Just the other day, I found myself coming back to an article of clothing I had deliberately pushed out of my wardrobe a while back: the flannel.

Just a year ago, I used to wear a flannel at least once a week. I found it very important not to wear the same outfits too often, and flannels were one of a few pieces I had to help me vary what I wore.

It’s very difficult to explain the sublime instincts that make us care about what others think of us, but if I had to take a guess, I thought it was so important to wear different things because I thought people cared. I thought people would think less of me for demonstrating a poor sense of fashion, and I thought less of myself because I felt like I didn’t dress well. It reads kind of stupidly when I type it all out like this, but I could not have more confidence in the fact that this exact thought process and others like it are extremely common not only in high school but everywhere in life.

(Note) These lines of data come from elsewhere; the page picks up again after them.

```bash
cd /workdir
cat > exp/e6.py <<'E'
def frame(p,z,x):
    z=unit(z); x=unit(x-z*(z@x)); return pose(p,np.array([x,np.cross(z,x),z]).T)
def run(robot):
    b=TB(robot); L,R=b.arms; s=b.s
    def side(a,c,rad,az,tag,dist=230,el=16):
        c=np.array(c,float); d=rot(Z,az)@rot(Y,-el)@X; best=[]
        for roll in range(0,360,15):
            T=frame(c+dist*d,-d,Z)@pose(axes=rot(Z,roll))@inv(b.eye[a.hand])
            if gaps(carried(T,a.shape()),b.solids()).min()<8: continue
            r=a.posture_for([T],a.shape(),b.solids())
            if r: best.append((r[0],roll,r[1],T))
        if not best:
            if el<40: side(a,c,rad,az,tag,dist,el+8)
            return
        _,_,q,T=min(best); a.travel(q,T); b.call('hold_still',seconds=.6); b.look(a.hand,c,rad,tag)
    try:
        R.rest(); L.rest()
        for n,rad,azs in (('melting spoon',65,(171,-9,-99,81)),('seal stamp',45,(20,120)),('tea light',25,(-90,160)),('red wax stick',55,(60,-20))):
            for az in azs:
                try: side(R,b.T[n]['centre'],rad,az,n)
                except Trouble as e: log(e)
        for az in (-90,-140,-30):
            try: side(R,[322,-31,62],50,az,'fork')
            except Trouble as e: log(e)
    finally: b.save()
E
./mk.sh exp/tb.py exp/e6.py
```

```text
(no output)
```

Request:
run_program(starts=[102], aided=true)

To generalize the concepts a bit more, they boil down to

  1. Thinking others care x thing about you, and valuing what they think
  2. Valuing what you believe others think you should be with regards to x so much that your own image of yourself is impacted by x

It wasn’t just that I would think less of myself because I didn’t dress well, but it was also that my notion of “dressing well” was my notion of what others think is dressing well. Or at least it was whatever vague distorted jumble of comments and things I’d heard that comprised the idea of what I thought others wanted. Although I had chosen my own pieces, I had chosen them within the realm of what I thought was acceptable to others.

Since then, my fashion sense, and more importantly, my view on the clothes I wear, have changed tremendously.

This semester, I actively chose to wear the same very few pieces. I wore the same or very similar outfits several times a week if not the entire week. And I loved it.

And recently, I threw on my old flannels. I wore them both buttoned up over a tee on top of dark-washed denim. This is an outfit I would have cringed to see myself wearing a year ago, but the other day I was pretty into it. It’s a bit cozy and the head-to-toe workwear has a cohesive look.

It makes me look and feel a little bit more like a country-farm type of guy, and although I really wouldn’t have wanted to give off that impression a year ago, I don’t mind it now.

I don’t really know how I shifted. Maybe it was just that upon exiting high school I stopped worrying about others as much. Maybe I grew more confident in other areas of my life. Maybe I gained awareness of my preference for clothing.

Thought

Things in life generally get better.

Of course, there are ebbs and flows, and your attitude towards life is the ultimate deciding factor, but generally, I would say things get better.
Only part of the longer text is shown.